ADB: I think the best thing to do is to kind of be humble before our conflicting physical and mental desires, just like we might be humbled before a physical disease. That’s why sex makes us ridiculous, because it forces us to do stuff with people whom we don’t even like, maybe, or we only like in a certain way. We have to lie in the name of sex. There’s this whole thing about protecting people’s feelings, getting hurt, et cetera. So I think the emergence of the sex drive in an adolescent is a moment of fall. It’s so much harder to be nice when you’ve got a sex drive. It’s so much harder to be normal. I’m on the side of sympathy for this strange thing we have called a sex drive.
BLVR: Do you think you’ve had really good sex in your life?
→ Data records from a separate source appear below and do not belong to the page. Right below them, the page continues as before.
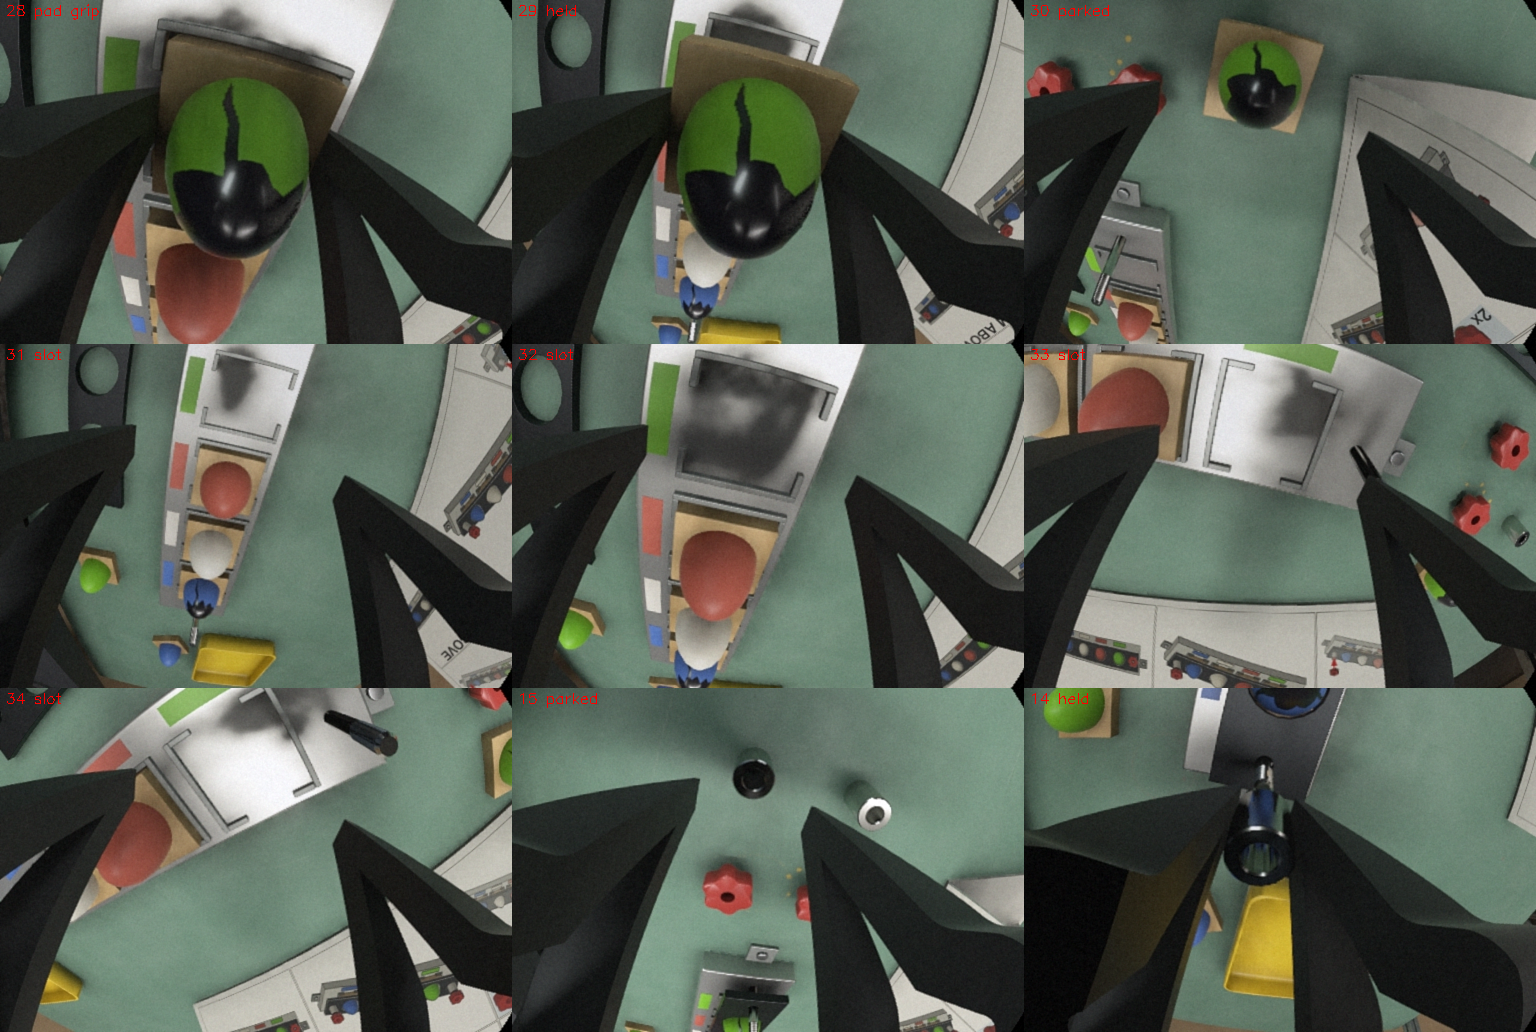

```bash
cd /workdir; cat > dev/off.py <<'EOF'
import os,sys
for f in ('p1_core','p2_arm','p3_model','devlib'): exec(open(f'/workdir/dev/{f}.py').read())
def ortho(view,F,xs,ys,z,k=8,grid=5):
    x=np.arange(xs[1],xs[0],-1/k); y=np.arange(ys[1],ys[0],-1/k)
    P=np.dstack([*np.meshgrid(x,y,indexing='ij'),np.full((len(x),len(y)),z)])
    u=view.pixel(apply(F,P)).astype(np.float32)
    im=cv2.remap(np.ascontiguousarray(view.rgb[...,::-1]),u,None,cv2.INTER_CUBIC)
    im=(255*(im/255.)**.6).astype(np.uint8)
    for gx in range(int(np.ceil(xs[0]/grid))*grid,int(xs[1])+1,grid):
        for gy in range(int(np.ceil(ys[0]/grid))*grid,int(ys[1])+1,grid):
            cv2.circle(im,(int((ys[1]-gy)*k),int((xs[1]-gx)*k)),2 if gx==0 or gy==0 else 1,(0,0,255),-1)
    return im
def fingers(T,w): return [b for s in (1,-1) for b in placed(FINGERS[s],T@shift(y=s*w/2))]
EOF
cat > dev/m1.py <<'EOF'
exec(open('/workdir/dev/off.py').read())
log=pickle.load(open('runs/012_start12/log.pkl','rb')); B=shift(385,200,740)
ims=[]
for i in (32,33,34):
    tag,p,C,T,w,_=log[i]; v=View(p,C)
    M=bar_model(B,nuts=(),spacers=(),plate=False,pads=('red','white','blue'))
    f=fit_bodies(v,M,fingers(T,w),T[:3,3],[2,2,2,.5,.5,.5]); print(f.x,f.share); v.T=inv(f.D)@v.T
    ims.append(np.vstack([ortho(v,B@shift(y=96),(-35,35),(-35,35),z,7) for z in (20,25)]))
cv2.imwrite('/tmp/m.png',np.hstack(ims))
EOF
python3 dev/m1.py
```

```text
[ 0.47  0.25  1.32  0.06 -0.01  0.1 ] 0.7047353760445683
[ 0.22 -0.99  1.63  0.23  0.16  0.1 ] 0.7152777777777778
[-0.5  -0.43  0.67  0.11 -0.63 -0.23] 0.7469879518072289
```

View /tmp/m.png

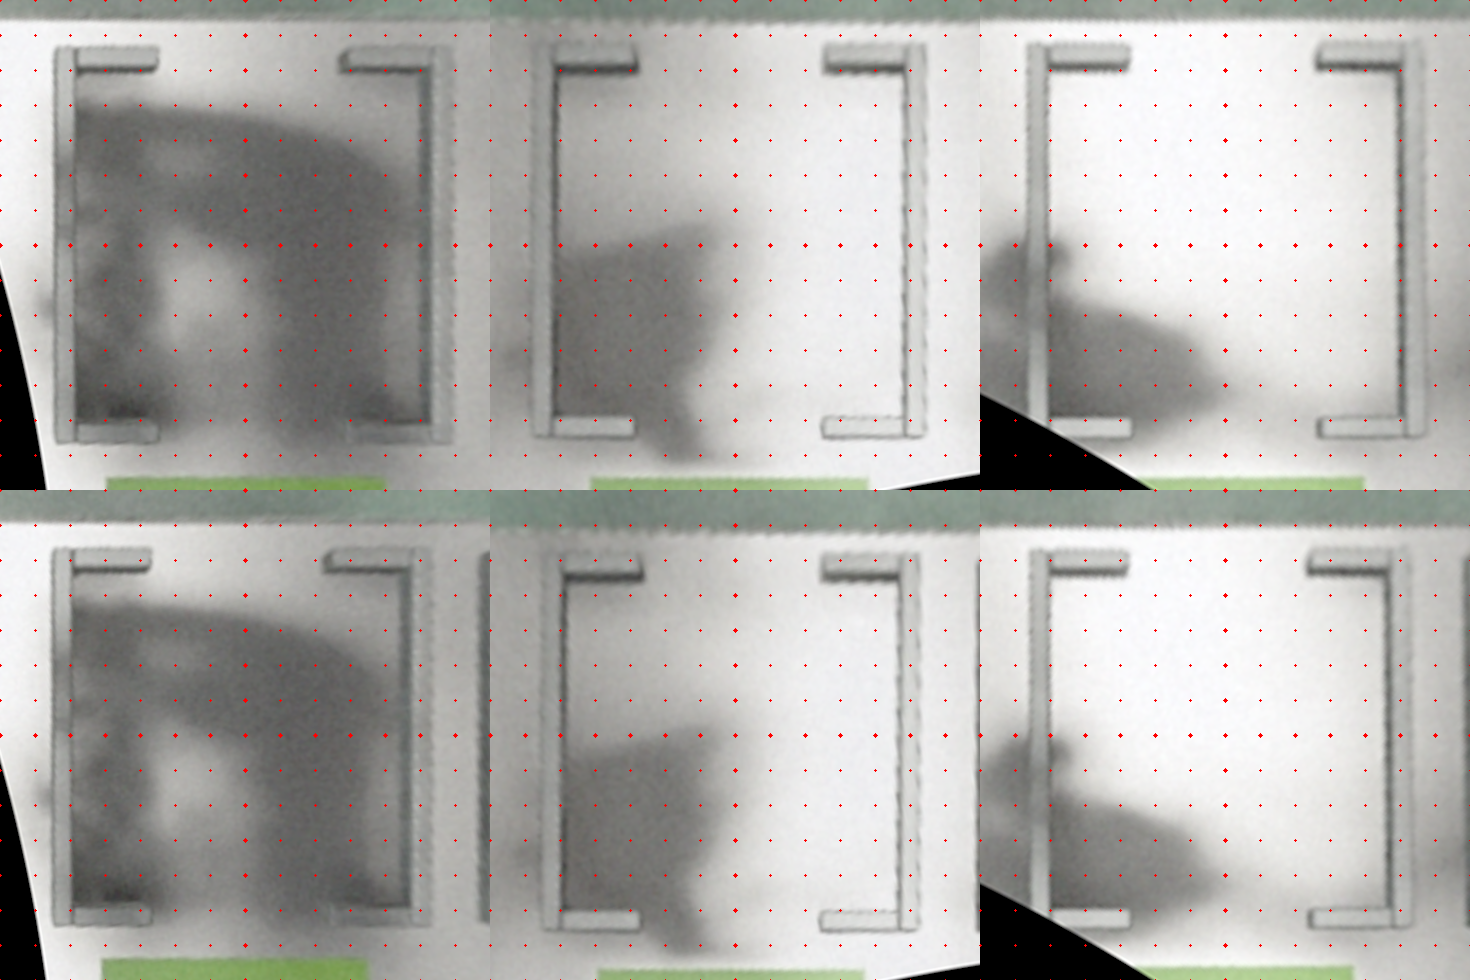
ADB: I think that sex is a little bit like happiness. You kind of think when you’re starting out in adolescence that it’s like a mountain you climb up, and you’ll get more and more of this stuff called happiness and you’ll eventually come to live at the top of the mountain called happiness. Same thing I think with sex; you kind of imagine that at first it’s hard to get but then eventually you’ll have lots of great sex, but no. I look back at my life, and the episodes of great sex have been few and far between, and as I get older, I recognize how amazing it was that at certain points in my life certain amazingly generous people took it upon themselves to want to have sex with me. Every one of those occasions is to be remembered and grows more miraculous with the years.